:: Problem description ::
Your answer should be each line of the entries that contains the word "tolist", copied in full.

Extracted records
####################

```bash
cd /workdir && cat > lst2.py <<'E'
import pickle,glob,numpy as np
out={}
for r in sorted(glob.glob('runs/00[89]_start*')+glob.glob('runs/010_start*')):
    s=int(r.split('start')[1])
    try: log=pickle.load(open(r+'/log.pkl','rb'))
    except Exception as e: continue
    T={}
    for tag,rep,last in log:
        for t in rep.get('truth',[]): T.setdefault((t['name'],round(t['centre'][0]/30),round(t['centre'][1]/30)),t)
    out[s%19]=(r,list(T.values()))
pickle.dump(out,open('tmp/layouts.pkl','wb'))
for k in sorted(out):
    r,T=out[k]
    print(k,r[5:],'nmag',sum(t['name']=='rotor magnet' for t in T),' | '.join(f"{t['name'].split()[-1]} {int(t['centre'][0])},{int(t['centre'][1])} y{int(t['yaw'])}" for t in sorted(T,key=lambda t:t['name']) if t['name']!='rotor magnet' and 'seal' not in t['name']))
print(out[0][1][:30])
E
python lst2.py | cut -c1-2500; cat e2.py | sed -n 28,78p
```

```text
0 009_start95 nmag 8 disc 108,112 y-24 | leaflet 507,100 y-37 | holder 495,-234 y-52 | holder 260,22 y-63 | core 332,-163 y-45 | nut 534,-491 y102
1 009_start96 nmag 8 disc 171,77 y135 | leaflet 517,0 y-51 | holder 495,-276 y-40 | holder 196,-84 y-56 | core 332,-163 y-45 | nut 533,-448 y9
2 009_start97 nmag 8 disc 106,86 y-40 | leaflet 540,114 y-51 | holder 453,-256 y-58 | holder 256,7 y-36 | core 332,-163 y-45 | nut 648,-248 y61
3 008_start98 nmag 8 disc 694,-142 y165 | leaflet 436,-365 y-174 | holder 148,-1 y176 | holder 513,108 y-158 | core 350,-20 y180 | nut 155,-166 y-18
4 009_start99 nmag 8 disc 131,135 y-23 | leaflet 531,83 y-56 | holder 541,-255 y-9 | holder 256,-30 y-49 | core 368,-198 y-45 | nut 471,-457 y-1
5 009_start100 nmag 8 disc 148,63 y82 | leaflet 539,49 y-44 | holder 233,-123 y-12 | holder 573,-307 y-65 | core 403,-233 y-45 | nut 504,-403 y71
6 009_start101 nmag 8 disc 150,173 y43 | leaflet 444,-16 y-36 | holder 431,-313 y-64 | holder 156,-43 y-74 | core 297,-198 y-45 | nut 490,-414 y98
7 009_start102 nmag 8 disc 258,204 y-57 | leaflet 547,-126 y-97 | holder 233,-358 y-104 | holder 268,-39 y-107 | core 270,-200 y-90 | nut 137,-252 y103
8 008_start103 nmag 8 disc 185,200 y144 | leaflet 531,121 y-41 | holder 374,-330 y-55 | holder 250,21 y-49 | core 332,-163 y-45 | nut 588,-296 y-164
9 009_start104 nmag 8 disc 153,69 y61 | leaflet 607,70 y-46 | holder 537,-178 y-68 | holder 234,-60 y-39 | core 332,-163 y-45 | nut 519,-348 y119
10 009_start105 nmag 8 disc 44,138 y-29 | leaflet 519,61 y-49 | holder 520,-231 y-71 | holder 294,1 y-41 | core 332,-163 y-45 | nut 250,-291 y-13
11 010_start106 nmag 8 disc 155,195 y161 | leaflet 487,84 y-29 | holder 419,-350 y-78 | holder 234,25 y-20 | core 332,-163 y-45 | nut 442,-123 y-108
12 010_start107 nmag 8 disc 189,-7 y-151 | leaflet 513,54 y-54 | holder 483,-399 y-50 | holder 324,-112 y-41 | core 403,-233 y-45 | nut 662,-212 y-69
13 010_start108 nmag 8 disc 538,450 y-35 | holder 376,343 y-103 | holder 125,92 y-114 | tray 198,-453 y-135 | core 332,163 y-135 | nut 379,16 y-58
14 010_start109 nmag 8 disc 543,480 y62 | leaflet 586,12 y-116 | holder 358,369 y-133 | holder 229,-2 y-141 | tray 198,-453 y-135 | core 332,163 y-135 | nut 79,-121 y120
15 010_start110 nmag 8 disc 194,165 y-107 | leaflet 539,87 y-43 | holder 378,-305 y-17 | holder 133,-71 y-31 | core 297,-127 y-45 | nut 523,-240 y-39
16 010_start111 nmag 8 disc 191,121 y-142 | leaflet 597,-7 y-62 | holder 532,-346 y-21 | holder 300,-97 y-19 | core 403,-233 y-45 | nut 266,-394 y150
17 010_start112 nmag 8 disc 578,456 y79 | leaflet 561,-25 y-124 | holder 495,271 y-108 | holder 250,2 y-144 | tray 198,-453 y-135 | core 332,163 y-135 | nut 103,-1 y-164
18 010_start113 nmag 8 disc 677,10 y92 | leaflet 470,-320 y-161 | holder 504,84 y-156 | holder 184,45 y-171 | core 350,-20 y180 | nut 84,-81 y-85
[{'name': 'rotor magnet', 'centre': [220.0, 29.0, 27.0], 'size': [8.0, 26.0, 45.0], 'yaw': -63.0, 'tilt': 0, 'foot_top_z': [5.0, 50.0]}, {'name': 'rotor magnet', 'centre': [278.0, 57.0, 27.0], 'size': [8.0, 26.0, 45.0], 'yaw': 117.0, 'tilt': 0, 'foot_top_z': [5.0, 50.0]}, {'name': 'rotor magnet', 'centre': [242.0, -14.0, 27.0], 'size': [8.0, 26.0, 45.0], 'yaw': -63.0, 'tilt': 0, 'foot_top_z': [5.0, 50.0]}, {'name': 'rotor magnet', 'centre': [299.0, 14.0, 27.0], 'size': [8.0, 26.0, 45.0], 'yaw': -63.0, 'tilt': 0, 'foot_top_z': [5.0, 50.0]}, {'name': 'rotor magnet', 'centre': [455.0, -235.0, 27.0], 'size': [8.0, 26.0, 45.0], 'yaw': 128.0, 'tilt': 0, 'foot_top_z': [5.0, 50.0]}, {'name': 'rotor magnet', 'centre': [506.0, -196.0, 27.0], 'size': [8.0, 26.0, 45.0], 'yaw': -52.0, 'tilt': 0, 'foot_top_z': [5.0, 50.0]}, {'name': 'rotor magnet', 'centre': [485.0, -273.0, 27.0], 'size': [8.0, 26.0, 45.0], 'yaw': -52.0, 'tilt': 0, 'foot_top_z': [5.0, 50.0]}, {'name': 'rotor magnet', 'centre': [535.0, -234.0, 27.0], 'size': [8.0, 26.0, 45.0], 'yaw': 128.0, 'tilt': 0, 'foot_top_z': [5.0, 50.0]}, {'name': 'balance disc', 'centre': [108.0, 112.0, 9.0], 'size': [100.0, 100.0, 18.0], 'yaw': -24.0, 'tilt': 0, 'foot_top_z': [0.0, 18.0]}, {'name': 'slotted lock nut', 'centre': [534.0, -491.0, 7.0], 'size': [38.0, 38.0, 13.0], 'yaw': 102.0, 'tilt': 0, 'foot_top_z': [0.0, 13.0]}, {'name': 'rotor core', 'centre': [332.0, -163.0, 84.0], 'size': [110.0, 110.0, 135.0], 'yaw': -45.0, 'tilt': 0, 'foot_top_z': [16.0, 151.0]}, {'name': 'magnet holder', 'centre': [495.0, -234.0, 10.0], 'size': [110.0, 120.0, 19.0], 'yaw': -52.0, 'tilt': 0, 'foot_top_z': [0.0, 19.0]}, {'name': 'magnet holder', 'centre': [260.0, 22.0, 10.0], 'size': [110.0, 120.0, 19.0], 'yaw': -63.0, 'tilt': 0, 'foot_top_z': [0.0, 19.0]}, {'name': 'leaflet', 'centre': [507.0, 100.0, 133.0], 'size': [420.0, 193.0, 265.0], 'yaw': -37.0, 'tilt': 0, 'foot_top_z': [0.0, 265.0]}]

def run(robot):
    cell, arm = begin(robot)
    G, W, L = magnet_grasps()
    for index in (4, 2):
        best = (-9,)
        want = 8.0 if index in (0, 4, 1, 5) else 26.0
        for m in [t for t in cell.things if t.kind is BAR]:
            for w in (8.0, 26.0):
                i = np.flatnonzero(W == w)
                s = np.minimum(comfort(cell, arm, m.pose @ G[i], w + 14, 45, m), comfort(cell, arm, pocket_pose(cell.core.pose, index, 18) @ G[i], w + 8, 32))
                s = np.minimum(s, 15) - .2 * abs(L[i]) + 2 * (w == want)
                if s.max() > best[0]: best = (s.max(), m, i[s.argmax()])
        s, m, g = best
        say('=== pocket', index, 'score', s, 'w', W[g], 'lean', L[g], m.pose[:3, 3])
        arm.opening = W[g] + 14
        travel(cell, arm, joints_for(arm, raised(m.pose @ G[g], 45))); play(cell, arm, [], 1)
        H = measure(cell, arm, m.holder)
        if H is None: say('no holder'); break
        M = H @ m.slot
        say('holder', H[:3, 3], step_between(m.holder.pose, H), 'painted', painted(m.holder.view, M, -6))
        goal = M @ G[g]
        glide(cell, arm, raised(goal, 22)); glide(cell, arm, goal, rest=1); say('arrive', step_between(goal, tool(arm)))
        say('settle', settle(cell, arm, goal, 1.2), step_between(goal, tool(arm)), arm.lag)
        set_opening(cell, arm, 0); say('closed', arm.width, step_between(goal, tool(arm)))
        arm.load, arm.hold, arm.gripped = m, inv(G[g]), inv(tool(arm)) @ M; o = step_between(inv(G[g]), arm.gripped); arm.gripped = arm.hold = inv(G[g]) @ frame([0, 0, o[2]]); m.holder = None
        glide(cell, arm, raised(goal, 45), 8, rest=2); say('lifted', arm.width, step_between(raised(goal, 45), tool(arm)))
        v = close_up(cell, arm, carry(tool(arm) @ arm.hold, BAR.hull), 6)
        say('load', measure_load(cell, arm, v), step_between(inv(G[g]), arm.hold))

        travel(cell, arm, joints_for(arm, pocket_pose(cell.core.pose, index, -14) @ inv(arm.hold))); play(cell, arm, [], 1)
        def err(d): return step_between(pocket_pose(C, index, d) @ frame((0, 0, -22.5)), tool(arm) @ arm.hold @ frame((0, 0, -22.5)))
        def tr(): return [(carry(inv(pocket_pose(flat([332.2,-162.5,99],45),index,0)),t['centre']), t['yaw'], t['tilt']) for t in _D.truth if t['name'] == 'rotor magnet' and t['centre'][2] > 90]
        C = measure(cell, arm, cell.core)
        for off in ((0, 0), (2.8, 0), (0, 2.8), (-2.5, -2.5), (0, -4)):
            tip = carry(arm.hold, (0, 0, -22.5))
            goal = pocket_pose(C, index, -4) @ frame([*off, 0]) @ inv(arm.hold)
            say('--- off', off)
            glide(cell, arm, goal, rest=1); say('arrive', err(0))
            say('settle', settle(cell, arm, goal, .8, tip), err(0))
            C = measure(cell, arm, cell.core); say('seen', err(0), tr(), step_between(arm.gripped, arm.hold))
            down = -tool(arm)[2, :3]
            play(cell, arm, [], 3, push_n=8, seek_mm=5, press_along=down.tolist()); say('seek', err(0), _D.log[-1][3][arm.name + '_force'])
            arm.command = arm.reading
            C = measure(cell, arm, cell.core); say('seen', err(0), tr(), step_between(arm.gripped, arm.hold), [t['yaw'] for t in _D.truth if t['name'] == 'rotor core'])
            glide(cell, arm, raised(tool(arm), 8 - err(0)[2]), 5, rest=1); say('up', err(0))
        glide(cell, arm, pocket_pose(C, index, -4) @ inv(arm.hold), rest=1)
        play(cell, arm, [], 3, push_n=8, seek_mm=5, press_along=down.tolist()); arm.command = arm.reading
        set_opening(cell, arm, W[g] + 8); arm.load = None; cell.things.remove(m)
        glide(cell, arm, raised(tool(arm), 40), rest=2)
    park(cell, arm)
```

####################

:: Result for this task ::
            play(cell, arm, [], 3, push_n=8, seek_mm=5, press_along=down.tolist()); say('seek', err(0), _D.log[-1][3][arm.name + '_force'])
        play(cell, arm, [], 3, push_n=8, seek_mm=5, press_along=down.tolist()); arm.command = arm.reading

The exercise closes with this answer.